Slow Cooked Chicken Ragu with Pappardelle

Second grade is in full swing and this family couldn’t be happier! Well, one of the seven year olds could be happier but that would just go against her contrary nature so really, all is right with the world. Summer was super but I can only take so much fun and leisure time and, to be honest,  keeping two girls occupied and entertained isn’t my strong suit. Homeschooling would be disastrous for us. So, we had a good time, made some happy memories and now it’s time to get back in to a routine that, thankfully, the school has set for us.

Along with school, my girls are also playing soccer and taking beginning ballet this fall so I have to really be on top of dinner plans or we will be in trouble. To help, I’ve dusted off my slow cooker and decided I will make a point of using it far more than I have in the past. This recipe took fifteen minutes to throw together in the morning and required only the time it took to boil pasta, grate some cheese and chop a little parsley when we got home. The big cheat here is the jarred marinara. It’s such a time saver and if you look for one with the fewest ingredients and least amount of sugar you’re doing fine. I buy either Safeway or Trader Joe’s organic tomato basil sauce, the Muir Glen brand is good too but usually twice the price.

If you have absolutely starving children, zero time and even less patience, you can skip the pasta altogether and serve the chicken ragu Sloppy Joe style over bread, buns or English muffins. If you want to avoid carbs and add more veggies, try serving it over  some steamed cauliflower, zucchini “noodles” or spaghetti squash.

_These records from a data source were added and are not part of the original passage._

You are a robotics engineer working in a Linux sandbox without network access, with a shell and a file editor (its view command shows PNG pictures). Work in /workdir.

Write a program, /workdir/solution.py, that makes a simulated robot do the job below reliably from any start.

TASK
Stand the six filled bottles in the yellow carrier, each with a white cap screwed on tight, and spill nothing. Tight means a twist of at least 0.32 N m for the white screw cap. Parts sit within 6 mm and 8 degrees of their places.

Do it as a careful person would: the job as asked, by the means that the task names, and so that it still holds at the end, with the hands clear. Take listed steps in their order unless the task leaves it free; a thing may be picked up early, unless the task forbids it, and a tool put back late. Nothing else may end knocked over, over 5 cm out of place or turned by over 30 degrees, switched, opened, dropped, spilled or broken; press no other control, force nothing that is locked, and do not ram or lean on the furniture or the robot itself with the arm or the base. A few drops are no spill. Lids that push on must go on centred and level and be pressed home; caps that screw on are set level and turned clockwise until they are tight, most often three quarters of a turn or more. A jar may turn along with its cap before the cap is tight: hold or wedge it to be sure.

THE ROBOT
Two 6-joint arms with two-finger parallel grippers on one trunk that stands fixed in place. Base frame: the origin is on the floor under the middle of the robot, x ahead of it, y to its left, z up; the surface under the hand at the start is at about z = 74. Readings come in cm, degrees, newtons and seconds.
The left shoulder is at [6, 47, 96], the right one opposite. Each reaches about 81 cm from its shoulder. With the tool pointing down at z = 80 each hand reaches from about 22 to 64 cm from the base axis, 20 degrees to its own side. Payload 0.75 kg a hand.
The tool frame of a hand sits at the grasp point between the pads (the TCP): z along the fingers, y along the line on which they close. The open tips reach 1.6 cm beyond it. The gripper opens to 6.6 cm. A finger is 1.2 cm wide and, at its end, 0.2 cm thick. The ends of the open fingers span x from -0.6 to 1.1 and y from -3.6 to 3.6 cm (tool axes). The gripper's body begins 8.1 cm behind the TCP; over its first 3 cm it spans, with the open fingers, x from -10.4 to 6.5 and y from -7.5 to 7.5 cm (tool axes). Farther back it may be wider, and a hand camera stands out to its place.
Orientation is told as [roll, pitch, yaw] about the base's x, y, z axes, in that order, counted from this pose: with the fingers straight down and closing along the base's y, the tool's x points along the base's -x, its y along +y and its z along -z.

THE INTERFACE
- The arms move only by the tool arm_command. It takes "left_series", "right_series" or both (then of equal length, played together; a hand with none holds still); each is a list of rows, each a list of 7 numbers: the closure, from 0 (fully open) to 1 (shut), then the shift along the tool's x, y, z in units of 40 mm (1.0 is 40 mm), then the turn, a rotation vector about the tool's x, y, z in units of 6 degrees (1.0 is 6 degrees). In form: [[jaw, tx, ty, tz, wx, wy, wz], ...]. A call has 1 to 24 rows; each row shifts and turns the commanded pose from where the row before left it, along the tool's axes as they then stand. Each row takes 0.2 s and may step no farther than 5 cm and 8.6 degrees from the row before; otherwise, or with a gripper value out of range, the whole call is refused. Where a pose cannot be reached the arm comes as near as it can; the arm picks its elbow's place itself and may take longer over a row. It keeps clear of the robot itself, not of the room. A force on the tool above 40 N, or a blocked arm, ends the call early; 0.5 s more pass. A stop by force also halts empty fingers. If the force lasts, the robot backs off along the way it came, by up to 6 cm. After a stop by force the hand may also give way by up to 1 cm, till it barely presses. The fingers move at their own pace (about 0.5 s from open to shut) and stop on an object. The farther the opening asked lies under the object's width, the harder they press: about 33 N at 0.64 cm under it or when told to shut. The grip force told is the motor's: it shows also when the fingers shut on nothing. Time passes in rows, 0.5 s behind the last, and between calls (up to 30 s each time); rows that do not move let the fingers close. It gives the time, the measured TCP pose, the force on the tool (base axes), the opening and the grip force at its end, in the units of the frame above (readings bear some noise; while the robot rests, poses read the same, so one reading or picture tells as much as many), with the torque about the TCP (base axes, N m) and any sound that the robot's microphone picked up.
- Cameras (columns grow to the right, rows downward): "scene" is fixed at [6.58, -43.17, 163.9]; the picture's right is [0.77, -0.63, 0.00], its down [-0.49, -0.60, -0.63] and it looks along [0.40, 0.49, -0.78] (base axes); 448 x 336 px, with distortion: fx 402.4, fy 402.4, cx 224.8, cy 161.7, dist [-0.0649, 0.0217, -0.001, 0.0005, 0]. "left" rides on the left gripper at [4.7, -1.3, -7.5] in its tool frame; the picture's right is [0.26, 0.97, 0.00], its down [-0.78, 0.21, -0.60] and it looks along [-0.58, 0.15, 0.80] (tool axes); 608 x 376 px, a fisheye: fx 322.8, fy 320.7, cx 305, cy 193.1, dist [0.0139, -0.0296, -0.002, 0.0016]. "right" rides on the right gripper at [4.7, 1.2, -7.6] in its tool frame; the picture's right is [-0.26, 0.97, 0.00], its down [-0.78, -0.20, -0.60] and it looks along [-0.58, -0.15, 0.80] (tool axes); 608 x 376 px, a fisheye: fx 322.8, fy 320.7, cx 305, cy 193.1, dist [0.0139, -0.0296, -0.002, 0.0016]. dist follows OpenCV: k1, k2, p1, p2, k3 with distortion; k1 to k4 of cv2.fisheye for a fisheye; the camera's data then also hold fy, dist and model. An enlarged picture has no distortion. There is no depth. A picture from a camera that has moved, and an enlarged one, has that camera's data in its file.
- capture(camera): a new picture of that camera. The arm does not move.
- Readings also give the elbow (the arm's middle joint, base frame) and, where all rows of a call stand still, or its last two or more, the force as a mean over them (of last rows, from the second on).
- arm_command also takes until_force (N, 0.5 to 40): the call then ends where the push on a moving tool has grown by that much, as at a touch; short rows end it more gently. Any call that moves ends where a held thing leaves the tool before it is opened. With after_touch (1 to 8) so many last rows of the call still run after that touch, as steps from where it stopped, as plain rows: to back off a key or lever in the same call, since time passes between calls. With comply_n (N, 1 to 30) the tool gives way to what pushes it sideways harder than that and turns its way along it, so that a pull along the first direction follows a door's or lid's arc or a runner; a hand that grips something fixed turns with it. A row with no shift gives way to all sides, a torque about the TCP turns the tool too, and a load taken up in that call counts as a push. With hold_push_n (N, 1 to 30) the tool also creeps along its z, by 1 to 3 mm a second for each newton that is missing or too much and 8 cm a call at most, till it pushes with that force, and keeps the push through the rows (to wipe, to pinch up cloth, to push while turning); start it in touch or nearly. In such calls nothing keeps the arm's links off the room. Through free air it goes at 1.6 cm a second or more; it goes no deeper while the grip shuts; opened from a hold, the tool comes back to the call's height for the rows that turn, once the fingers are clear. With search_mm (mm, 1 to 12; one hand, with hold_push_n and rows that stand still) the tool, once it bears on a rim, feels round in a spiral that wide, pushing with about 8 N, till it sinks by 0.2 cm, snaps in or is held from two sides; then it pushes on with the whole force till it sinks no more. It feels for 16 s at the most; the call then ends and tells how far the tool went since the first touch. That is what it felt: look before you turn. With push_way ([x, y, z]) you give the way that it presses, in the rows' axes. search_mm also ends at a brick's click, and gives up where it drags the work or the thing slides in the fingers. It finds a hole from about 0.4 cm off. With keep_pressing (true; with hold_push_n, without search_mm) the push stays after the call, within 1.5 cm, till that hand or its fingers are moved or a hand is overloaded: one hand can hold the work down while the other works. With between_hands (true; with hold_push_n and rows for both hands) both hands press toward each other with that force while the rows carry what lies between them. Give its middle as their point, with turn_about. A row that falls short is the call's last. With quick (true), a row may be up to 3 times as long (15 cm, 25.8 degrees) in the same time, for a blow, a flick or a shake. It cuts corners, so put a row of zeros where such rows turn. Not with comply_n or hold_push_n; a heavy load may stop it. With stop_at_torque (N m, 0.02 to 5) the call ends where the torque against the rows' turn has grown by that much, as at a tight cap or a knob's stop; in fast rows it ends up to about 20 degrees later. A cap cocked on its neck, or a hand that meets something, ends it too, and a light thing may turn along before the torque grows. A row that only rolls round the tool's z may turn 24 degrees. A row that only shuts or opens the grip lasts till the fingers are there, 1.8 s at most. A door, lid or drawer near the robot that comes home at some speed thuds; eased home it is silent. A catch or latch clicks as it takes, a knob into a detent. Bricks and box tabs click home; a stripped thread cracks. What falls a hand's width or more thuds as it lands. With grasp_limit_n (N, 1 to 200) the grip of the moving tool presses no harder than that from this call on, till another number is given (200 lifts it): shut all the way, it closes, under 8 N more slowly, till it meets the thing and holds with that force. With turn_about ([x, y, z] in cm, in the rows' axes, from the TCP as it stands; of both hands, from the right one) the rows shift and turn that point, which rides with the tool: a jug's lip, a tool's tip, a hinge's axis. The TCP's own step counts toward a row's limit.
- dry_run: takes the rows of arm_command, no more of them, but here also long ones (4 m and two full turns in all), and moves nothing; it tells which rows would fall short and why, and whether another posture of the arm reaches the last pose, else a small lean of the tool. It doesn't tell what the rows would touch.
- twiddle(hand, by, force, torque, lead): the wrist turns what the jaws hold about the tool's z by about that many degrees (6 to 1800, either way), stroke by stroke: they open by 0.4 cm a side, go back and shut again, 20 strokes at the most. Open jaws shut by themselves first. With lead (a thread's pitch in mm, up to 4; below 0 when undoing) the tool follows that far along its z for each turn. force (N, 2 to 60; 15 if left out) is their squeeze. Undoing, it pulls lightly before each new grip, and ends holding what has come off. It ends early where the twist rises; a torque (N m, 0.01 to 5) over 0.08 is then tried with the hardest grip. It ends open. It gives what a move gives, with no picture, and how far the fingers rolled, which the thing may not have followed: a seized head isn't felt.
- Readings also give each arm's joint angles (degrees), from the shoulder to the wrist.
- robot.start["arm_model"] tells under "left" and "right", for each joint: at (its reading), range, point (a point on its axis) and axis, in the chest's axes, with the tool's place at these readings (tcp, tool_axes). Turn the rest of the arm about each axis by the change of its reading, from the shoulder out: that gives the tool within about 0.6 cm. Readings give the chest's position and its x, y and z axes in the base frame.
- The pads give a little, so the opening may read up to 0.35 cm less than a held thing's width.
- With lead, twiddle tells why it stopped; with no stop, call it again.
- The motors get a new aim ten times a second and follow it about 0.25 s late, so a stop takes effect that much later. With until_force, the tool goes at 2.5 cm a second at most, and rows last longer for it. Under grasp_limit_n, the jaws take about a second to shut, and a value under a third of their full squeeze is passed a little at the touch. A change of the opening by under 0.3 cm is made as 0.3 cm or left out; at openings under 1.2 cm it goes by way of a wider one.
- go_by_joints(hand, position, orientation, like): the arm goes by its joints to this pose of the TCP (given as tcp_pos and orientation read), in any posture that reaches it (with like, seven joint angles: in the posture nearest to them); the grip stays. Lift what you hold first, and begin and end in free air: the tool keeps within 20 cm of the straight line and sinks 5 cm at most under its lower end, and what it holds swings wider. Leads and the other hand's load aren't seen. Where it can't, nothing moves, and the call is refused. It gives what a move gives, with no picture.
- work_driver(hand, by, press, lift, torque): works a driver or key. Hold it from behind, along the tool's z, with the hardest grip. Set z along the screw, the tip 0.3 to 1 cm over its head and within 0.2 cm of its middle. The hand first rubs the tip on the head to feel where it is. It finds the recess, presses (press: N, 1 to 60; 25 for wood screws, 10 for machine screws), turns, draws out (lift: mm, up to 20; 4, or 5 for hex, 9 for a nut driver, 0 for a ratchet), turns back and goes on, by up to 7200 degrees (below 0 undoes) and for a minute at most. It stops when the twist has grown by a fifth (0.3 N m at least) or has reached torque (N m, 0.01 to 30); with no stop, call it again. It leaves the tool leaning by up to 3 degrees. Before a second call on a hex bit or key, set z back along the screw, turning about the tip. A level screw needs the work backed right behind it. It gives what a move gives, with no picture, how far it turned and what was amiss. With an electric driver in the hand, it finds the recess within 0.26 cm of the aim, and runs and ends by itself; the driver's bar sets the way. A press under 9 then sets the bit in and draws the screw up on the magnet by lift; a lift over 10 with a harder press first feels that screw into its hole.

And, obviously, use whatever kind of pasta you want – my girls love the pappardelle!

As a bonus, this should make enough that you will have leftover chicken ragu, we only used half, to freeze or keep in the fridge for another quick meal.

Slow Cooked Chicken Ragu with Pappardelle
(serves 4 plus leftover ragu)

1/2 large sweet onion, peeled and diced (about 1 cup)
4 stalks celery, trimmed and diced
1 bell pepper (yellow, orange or red), cored and diced
3 cloves garlic, peeled and minced
2 large, boneless, skinless chicken breasts (should total 1 pound or more)
2 tsp dried oregano flakes (or 1 tsp ground)
1 tsp dried basil
1/8 tsp dried red pepper flakes
couple pinches of kosher salt
freshly ground black pepper
1 bay leaf
1 25oz jar marinara sauce
1/2 cup red wine (whatever you’re drinking) or low sodium chicken stock
6 – 8 white mushrooms, sliced
1 cup grated Parmigiano Reggiano (parmesan cheese)
chopped parsley for color and freshness

Dice onion, celery and bell pepper

 

and mince garlic.

 

Place in slow cooker.

 

Cut chicken breasts in 2 – 3 pieces and place on top of vegetables. Evenly sprinkle oregano, basil, red pepper flakes, salt and black pepper over chicken and throw in the bay leaf. Grind the oregano and basil flakes with your fingers to release more flavor.

 

Empty the jar of marinara over the top of the chicken but don’t recycle that jar and lid yet.

 

Add wine or stock to jar and shake to get all the excess sauce out and add to the sauce in the pot.

 

Slice mushrooms (don’t forget to trim the bottom of the stem) and add to the pot. (You can also wait to add the mushrooms until about 20 minutes prior to serving as they cook quickly.) Cover the pot of the slow cooker and cook on high for 6 hours or on low for 8 – 10 hours.  Go do whatever it is you do.

 

About 30 minutes before it’s time for dinner, bring about 4 quarts of water to a rapid boil.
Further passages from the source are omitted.